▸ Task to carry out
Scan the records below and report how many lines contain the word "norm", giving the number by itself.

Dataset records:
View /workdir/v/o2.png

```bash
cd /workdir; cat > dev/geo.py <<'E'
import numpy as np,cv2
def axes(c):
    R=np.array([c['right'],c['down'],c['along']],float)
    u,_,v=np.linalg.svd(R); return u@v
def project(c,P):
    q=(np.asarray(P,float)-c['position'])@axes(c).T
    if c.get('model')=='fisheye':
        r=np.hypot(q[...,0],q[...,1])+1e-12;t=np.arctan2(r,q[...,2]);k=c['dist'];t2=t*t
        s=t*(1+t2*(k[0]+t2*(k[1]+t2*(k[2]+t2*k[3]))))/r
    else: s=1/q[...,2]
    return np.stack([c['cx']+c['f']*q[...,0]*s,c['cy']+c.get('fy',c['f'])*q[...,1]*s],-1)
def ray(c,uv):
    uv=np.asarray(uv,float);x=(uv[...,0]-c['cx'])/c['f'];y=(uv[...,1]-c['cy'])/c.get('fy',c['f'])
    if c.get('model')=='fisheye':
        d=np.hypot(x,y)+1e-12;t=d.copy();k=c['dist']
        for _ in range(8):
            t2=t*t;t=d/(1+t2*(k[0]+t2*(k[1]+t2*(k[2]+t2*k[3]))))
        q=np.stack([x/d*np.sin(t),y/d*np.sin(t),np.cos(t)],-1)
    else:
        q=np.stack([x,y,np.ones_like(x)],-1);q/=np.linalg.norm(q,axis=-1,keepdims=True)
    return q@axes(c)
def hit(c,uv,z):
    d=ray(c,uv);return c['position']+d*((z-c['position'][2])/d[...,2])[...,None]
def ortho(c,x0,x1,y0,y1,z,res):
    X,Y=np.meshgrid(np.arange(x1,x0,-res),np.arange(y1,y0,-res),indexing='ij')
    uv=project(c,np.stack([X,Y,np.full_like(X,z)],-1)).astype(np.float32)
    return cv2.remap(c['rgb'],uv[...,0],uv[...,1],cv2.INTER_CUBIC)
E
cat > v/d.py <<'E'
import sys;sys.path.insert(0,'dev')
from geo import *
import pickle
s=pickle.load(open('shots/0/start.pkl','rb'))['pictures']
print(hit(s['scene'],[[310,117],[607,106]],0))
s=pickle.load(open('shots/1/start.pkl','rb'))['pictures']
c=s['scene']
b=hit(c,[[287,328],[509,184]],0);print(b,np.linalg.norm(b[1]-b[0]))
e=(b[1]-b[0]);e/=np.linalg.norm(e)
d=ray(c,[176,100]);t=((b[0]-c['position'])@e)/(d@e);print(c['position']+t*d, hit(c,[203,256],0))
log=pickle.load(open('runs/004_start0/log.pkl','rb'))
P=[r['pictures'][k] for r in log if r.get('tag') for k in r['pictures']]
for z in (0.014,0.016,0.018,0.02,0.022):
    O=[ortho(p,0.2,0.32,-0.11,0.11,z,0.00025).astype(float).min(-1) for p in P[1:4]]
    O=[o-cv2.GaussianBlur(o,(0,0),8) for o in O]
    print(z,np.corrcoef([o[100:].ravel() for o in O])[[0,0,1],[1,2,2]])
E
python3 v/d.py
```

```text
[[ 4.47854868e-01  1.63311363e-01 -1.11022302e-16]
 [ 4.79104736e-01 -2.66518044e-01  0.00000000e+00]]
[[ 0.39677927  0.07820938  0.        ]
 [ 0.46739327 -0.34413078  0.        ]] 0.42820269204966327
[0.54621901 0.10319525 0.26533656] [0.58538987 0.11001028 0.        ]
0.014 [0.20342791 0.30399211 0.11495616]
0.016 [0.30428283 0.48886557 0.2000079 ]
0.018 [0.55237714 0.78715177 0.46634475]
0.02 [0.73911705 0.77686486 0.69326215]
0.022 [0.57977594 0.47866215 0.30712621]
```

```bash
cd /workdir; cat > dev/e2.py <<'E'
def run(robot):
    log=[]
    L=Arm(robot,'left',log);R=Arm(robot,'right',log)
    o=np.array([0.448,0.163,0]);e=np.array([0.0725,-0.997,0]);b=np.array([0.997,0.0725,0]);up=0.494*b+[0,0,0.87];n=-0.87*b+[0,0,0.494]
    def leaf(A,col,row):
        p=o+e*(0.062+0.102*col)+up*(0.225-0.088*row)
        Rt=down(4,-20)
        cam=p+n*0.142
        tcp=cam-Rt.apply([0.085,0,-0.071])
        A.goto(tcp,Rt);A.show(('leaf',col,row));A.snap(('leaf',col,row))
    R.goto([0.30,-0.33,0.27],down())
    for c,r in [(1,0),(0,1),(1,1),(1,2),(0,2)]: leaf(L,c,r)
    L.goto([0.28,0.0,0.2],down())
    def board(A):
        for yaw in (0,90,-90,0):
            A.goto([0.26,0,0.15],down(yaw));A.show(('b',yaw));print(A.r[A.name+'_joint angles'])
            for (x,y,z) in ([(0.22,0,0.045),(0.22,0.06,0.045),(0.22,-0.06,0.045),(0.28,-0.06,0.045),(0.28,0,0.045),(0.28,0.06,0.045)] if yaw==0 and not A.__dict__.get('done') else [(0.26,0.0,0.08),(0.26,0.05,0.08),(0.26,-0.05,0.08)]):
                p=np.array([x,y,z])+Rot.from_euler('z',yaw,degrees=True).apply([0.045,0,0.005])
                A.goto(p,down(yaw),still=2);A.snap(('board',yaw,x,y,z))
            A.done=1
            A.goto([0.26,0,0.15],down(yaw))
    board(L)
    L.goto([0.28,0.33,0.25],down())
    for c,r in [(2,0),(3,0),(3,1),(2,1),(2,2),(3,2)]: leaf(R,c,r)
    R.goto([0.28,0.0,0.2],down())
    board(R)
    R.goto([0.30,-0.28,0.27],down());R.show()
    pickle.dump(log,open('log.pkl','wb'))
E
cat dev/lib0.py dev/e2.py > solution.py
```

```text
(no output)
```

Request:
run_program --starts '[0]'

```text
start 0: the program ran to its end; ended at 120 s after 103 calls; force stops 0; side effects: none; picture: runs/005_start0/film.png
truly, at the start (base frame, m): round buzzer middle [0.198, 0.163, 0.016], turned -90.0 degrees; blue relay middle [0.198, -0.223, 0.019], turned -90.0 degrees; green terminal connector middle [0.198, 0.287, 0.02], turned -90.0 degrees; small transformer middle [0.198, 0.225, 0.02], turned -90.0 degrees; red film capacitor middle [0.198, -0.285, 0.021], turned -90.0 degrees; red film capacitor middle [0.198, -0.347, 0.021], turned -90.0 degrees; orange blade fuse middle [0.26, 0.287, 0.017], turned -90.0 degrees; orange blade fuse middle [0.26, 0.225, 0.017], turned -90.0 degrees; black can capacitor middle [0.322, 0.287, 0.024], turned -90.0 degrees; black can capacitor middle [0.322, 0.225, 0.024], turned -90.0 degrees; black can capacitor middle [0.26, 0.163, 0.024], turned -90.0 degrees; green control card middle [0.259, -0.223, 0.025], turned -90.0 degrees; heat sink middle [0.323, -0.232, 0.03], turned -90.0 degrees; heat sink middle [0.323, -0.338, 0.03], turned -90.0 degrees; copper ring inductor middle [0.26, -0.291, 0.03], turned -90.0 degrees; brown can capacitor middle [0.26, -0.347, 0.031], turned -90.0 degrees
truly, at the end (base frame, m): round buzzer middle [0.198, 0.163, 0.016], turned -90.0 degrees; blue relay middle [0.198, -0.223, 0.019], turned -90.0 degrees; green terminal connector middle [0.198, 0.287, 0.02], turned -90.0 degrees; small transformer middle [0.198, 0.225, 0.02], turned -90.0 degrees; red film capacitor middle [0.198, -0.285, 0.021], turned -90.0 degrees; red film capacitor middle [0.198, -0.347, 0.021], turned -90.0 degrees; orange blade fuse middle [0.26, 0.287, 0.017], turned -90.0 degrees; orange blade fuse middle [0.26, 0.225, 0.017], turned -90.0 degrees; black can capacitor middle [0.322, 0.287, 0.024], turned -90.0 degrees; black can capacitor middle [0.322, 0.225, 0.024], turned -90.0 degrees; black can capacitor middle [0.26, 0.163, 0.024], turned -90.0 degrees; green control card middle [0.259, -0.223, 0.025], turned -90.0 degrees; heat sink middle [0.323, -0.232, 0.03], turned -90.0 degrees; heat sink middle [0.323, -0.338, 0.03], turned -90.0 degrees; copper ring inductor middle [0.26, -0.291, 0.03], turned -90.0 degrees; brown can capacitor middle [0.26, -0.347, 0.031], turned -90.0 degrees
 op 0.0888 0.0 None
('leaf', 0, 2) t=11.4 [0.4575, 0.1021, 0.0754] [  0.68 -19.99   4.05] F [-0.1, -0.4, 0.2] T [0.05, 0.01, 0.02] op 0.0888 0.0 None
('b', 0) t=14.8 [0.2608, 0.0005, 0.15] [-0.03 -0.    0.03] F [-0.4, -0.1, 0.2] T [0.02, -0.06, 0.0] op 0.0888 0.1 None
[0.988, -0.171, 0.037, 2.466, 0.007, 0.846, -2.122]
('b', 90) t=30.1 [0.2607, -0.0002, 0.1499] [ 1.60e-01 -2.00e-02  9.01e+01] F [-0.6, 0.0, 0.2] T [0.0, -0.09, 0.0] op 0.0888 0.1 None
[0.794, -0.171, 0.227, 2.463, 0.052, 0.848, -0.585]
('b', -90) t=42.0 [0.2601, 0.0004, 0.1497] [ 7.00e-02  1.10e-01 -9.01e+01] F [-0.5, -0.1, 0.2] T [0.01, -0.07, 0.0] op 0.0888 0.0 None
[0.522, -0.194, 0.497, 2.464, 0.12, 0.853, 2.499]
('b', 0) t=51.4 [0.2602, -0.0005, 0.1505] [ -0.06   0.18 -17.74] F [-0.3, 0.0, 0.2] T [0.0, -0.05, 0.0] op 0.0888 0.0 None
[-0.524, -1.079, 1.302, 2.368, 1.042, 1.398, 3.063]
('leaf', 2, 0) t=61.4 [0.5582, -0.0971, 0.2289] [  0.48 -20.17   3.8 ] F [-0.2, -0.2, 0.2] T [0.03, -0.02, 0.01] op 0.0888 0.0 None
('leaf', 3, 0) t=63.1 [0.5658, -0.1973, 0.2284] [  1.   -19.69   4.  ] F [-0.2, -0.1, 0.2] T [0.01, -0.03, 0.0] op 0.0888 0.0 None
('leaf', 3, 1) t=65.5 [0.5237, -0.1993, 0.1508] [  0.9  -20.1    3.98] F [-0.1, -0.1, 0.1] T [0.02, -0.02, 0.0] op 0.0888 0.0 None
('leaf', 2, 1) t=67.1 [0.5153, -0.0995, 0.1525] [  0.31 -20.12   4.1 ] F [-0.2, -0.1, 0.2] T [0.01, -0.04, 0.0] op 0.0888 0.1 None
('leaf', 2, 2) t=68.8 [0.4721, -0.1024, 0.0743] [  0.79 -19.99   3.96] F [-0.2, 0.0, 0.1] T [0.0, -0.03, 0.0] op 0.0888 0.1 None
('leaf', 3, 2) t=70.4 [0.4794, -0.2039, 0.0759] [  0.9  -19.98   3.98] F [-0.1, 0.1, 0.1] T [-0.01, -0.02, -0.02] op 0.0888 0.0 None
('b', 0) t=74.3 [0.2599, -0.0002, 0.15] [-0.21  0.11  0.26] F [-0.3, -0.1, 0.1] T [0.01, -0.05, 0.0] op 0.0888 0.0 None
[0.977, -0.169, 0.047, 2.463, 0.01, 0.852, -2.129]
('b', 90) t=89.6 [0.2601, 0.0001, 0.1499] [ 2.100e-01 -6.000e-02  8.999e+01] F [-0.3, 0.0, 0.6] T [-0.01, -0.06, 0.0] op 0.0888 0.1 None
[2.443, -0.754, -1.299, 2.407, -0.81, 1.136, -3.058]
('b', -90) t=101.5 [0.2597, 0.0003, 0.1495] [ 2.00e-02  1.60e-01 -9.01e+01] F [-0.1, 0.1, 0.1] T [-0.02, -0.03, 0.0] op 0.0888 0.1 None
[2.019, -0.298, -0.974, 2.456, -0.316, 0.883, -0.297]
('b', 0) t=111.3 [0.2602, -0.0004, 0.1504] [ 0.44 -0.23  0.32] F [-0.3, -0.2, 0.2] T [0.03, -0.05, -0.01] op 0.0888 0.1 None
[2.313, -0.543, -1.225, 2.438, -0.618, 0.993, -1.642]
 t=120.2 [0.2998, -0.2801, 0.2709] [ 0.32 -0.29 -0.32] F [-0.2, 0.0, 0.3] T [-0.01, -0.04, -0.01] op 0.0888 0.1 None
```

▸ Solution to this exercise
3